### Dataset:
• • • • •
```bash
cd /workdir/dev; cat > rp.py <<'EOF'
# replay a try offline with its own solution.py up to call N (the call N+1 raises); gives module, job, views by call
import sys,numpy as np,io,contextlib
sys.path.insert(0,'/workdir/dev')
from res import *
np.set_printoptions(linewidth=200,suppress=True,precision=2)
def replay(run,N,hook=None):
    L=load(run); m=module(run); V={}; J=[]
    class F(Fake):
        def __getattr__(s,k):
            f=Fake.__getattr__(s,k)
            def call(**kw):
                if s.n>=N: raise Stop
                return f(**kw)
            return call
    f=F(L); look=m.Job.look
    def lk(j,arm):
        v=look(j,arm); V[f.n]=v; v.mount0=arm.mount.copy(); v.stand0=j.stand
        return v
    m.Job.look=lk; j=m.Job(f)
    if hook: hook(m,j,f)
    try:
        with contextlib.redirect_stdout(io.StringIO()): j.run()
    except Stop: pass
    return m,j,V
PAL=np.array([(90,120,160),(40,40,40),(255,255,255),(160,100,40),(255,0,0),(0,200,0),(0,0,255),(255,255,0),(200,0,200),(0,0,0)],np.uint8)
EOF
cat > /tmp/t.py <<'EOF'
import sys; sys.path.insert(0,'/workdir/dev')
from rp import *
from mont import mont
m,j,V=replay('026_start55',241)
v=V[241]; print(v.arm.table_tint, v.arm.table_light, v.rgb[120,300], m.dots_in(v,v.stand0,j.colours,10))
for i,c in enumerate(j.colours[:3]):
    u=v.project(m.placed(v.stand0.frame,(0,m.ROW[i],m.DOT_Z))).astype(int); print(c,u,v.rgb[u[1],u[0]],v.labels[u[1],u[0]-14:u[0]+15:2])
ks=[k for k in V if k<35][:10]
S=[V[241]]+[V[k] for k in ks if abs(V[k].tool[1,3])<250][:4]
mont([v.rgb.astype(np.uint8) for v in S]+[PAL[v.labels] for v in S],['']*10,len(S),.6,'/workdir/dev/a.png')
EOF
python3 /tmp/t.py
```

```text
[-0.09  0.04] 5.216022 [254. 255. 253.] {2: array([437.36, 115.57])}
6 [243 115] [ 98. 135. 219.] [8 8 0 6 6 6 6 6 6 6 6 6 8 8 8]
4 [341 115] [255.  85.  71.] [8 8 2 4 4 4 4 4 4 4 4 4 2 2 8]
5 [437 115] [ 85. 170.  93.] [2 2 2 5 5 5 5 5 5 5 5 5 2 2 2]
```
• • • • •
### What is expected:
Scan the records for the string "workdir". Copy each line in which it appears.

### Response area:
cd /workdir/dev; cat > rp.py <<'EOF'
sys.path.insert(0,'/workdir/dev')
import sys; sys.path.insert(0,'/workdir/dev')
mont([v.rgb.astype(np.uint8) for v in S]+[PAL[v.labels] for v in S],['']*10,len(S),.6,'/workdir/dev/a.png')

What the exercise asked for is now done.